筋トレやクレアチンははげるって本当?薄毛との関係を解説
「筋トレをするとはげる」「クレアチンを飲むとはげる」という噂をインターネット上などで見かけます。
筋トレには、筋肉量の増加や血行の改善などの効果があり、ダイエットや健康維持などたくさんのメリットがあります。また、筋トレの効果をアップするとして人気があるのが「クレアチン」です。
筋肉を鍛えて理想のボディを目指したいけど、薄毛が進行するのは避けたい……とお悩みの方も多いのではないでしょうか。
この記事では、筋トレと薄毛の関係について医学的な視点から徹底的に解説。安心して筋トレをするために、ぜひ参考にしてください。
目次
筋トレではげることはある?薄毛との関係
筋トレではげることは本当にあるのでしょうか?実は、筋トレが薄毛の直接的な原因になるというエビデンスはありません。
ただし、成人男性に多く見られる薄毛である「AGA(男性型脱毛症)」を悪化させる可能性は、ゼロではありません。詳しく解説します。
そもそもAGAの原因って何?
筋トレとAGAの関係を解説する前に、AGAの原因を解説します。
AGAの原因は、男性ホルモンです。

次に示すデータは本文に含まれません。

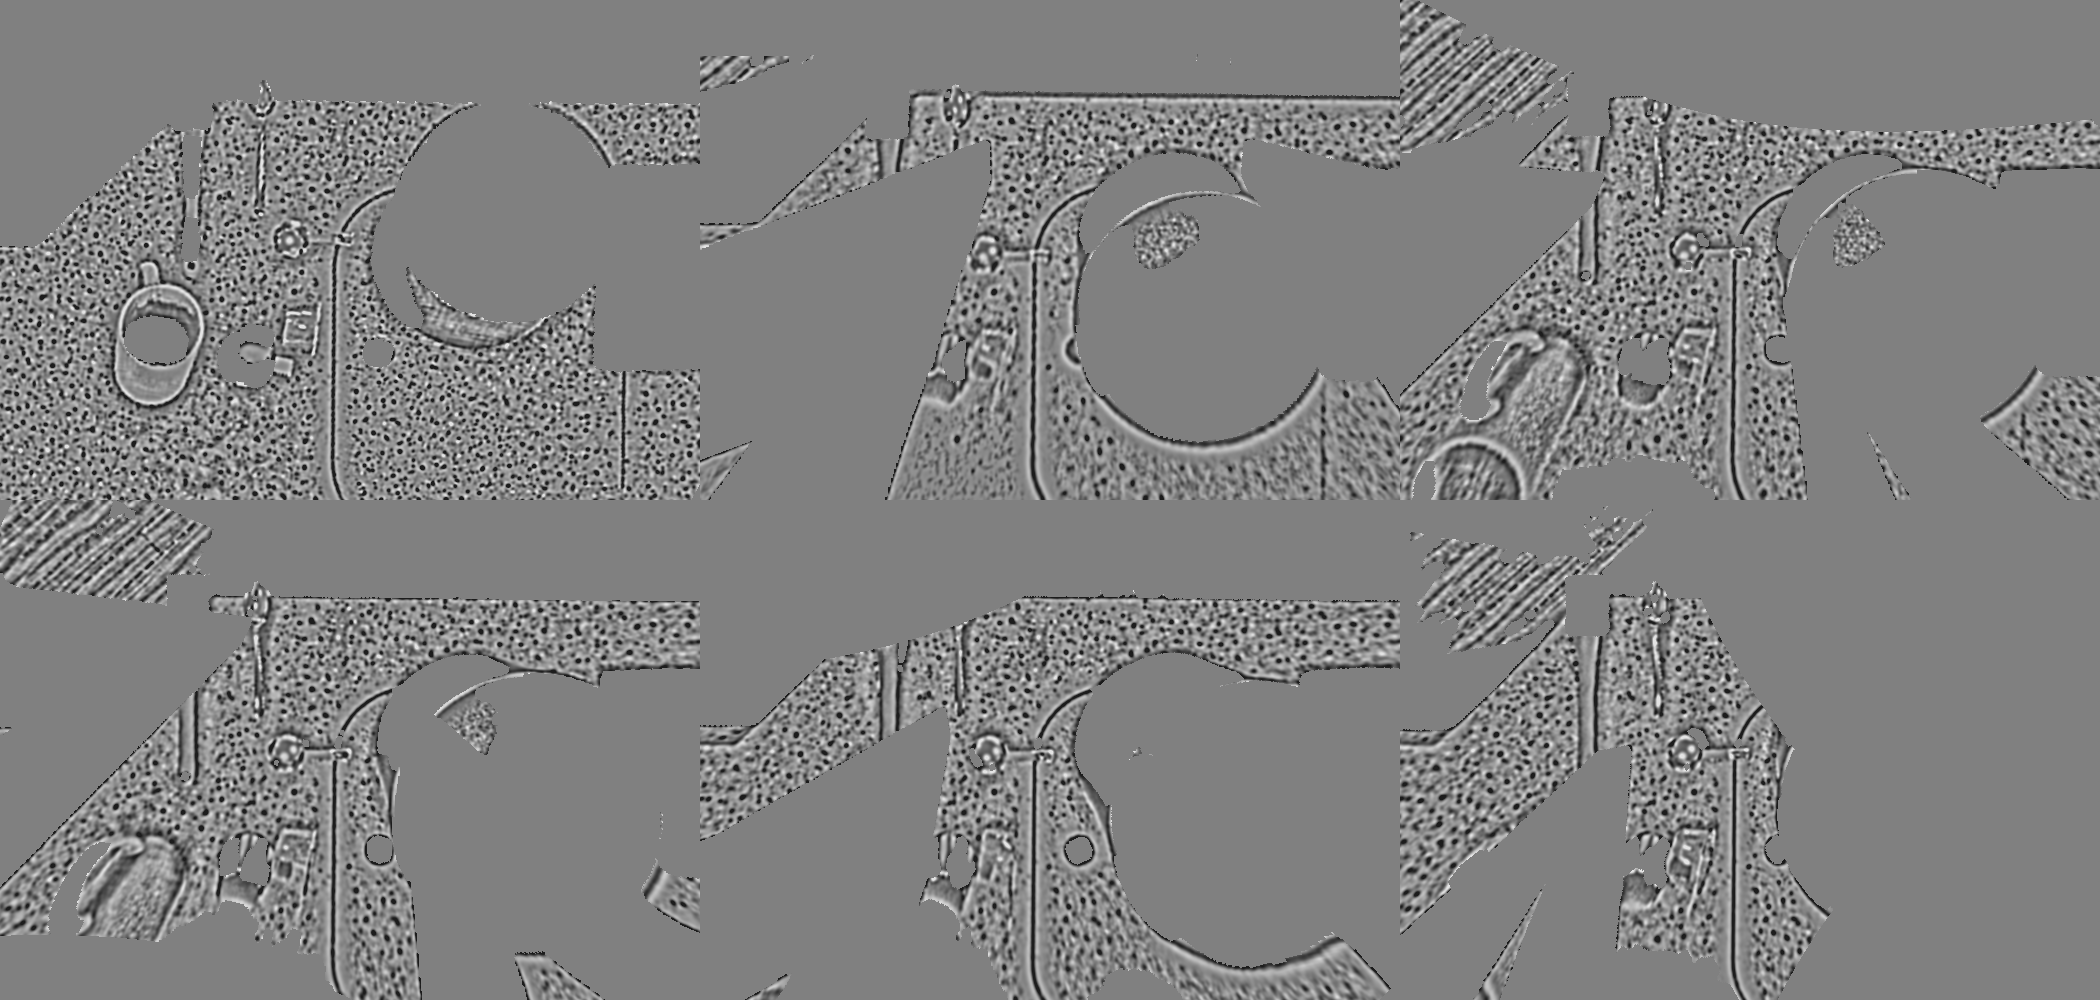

男性ホルモンの一種である「テストステロン」と「5αリダクターゼ」と呼ばれる酵素が結びつき、活性型ホルモンである「DHT(ジヒドロテストロン)」に変化します。
DHTが、発毛や育毛に関する司令を出す「毛乳頭細胞」にある「男性ホルモン受容体」と結びつくと、脱毛シグナルが出され、毛の生成や着色をおこなう「毛母細胞」の細胞分裂を抑制してしまいます。
本来、髪の成長サイクルは、毛が成長する「成長期」、毛の成長が止まる「退行期」、毛の成長が完全に止まった「休止期」の3つの時期で構成されています。
脱毛シグナルが出されると成長期が短くなり、髪が成長しきらないまま抜け落ち、薄毛となります。
筋トレをするとテストステロンの量が増える
「筋トレをするとハゲる」という噂の理由は、テストステロンです。テストステロンは、5αリダクターゼと結びつくと、DHT(ジヒドロテストステロン)に変換されてAGAの原因となりますが、実は男性にとって非常に大切なホルモンです。
テストステロンは、筋肉や骨格を形成し、記憶力をサポートする働きがあります。筋トレをして筋肉が刺激されると、ホルモン分泌が活発化します。ホルモン分泌が活発になると、血液中のテストステロンの量が増加します。
テストステロンは筋肉量を増やす働きがあるため、筋トレの観点から見ると、分泌量の増加はメリットがあります。しかし、AGA予防の観点から見るとデメリットとなる可能性があります。
テストステロンの量が多いほど、AGAを引き起こすDHTが生成されるリスクが高くなります。しかし、テストステロンが多いからといって必ずしもAGAになったり、薄毛が進行したりするわけではありません。
筋トレはAGAの直接的な原因ではない!問題はDHTの増加
AGAの発症には、5αリダクターゼの分泌量や男性ホルモン受容体の感度など、さまざまな体質や遺伝的要因が絡み合っています。
テストステロンが多くても、5αリダクターゼの分泌量が少ないと、DHTに変換されにくいといえます。また、テストステロンの増加により、DHTが増えても、男性ホルモン受容体の感度が低ければ、脱毛シグナルが出にくく、AGAリスクは低めです。
たしかに筋トレによってテストステロンは増加しますが、直接DHTの量を増やしAGAを悪化させる作用や、5αリダクターゼの分泌量を増やす作用はありません。AGAの予防や治療をするためには、遺伝的要因などを総合的に判断する必要があります。
5αリダクターゼについて気になる方は下記記事をご覧ください。
DHT(ジヒドロテストステロン)について気になる方は下記記事をご覧ください。
筋トレをする人に人気の「クレアチン」とは?
「クレアチン」とは、筋肉に蓄えられるアミノ酸の一種です。聞いたことがない方もいるかもしれませんが、食品だと牛乳や赤身肉などに含まれる身近な成分です。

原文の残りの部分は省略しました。